Despite that, such people, in Renfrew’s opinion, ought to be studied by animal behaviourists. In effect, they ought to be classified as sub-human. Outwardly looking like us, they are not us inwardly. He goes further. As if from the pages of Mein Kampf, hunter-gatherers are ranked organisationally below the “social insects, including mound-building termites”.
Why such an asinine assessment? Apart from an abiding high Tory affection for the British empire and its patronising attitude towards the ‘childish’ native peoples, there is the seductive, widely held, but erroneous assumption that human intelligence undergoes linear progress and therefore, the further back one goes, the less intelligent people will be.
In my opinion, Stephen Jay Gould convincingly demolished all such claims with his brilliantly argued book The mismeasure of man (1981). Fundamentally they result, he says, from a “deeply held prejudice” - namely equating biological evolution (ie, adaptation) with cultural progress. Note: evolution is not conceptually synonymous with progress.
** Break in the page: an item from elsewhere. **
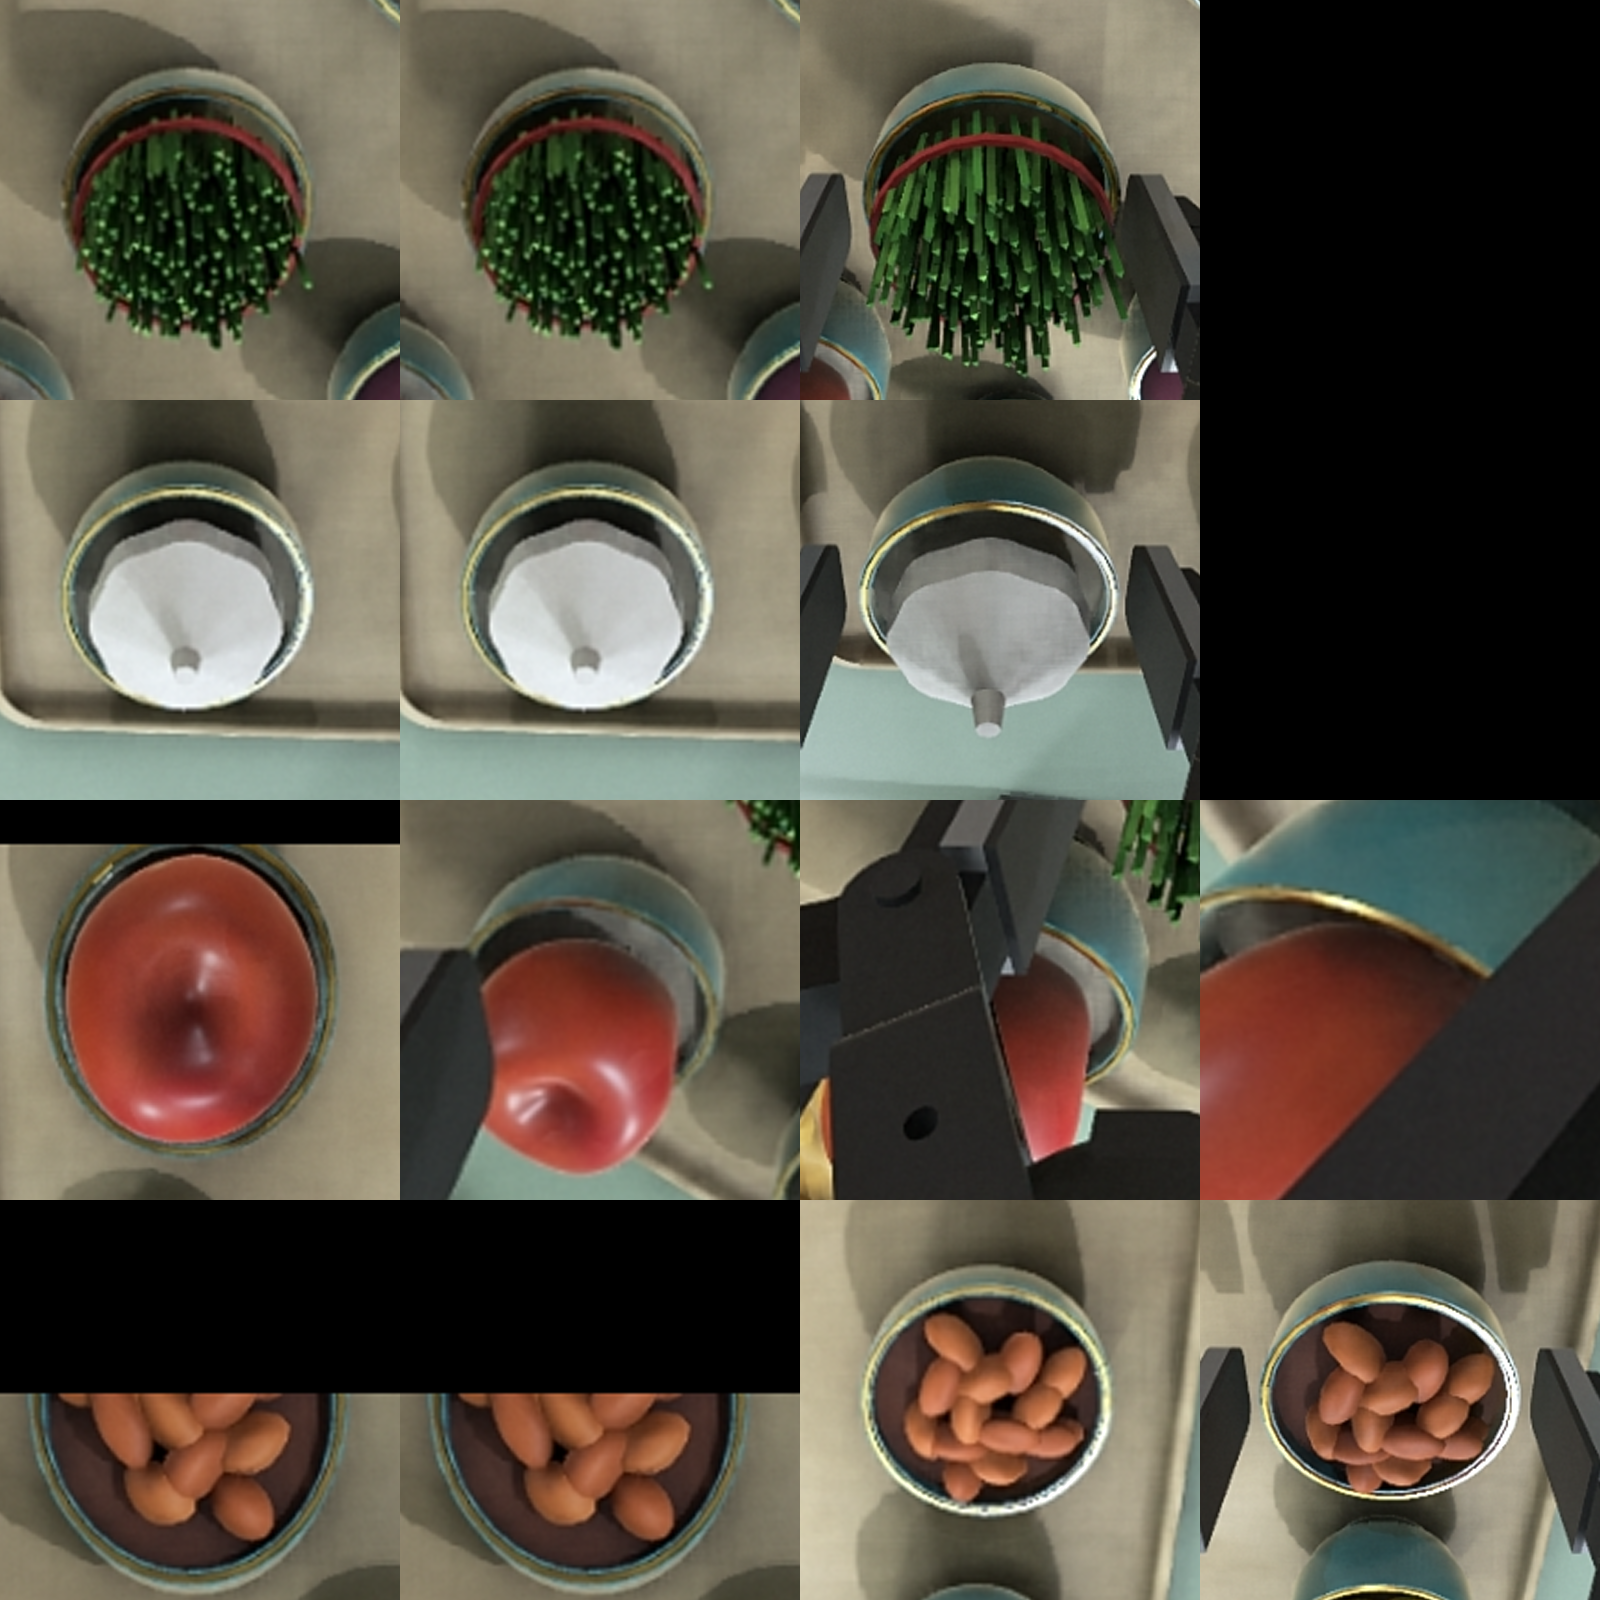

The large brain is the biological basis for human intelligence and, with that, culture and cultural transmission. But, once culture and cultural transmission was in place, it ran ahead with little or no reference to Darwinian processes and genetics. We know that culture can progress at extraordinary speed (it can also go into a tumbling reverse). Hence differences between groups of people - ancient and modern - need to be explained in the realm of culture, not biology.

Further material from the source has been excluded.